Archbishop Ndlovu calls for attention to the ‘forgotten child’

By Nonhlanhla Ngwenya

Archdiocese of Harare Archbishop, Rt Rev, Robert C Ndlovu has made a call for congregants to pay attention to young people with disabilities and special needs as part of their 2018 Lenten season sacrifices.

The Archbishop in his Lent Campaign Message 2018 expressed the need for the church to pay special attention to the young people who are disabled.

“I appeal to all of us to do our Lenten sacrifice, penance and prayer for the Young People, especially those with disabilities and special needs so as to empower them as Jesus told the lame man at the well, “Rise, take up your mat and walk”. He quoted John 5v8.

In 2013 the Zimbabwe Ministry of Health with the support of United Nations Children’s Fund (UNICEF) conducted a survey on disability prevalence in Zimbabwe and the report states that one in thirteen Zimbabweans has a disability.

Seven percent (7%) of the nation’s population which makes up to 900 000 people are living with disabilities.
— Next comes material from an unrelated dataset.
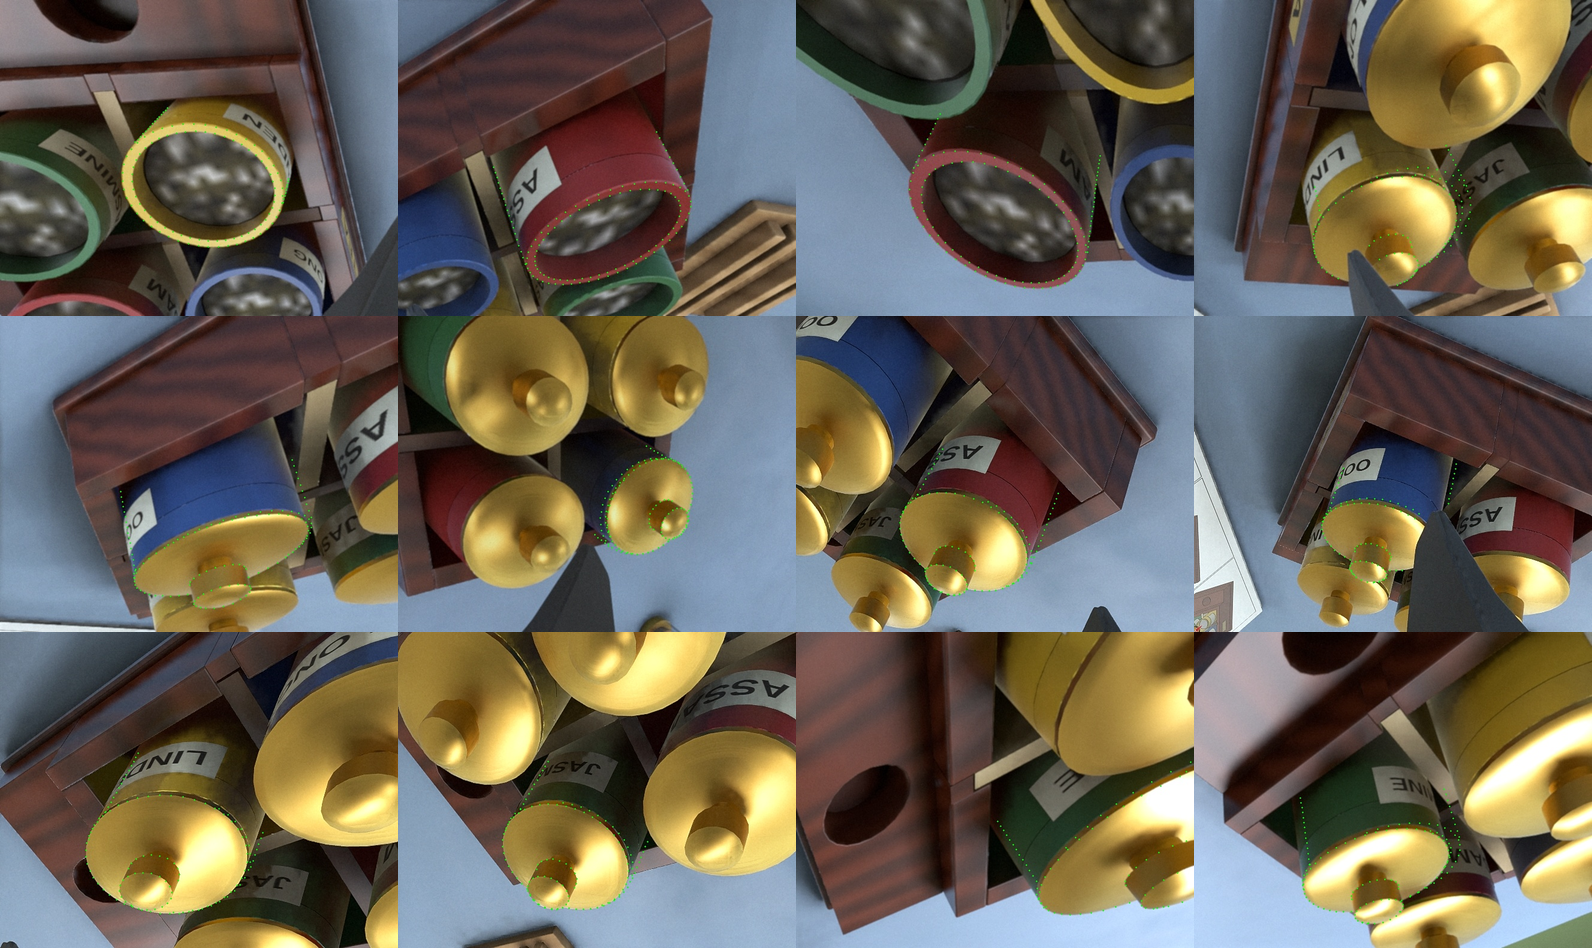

The results show that one in four disabled individuals acquired the disability as children and an estimated 45% were disabled before the age of 20years. The report also reveals that those between the ages of two year and seventeen years have difficulty in walking as well as understanding other people.

The church and the nation at large have seen the growth of a various special needs conditions that require awareness and education for people to understand.

Among other conditions, albinism is one of them.  This condition is an inherited recessive condition with the consequence that the person has no melanin, no pigments resulting in white skin, no color in the hair and often in the fact that the person has low vision.

Alive Albinism founding Director, Gwen Marange said countrywide people with albinism suffer silently to stigma, myths, rape and several forms of social injustice.

She said, with a heavy heart, that the stigma has also led to the killing of people with albinism for body parts and women with albinism getting raped for superstitious beliefs.

Among other challenges people with disability face include discrimination at workplaces, lack of employment and lack of pressing needs such spectacles, sunscreen lotion, long sleeved clothes, hats and shoes, funds for regular checks for skin cancer symptoms and medical treatment.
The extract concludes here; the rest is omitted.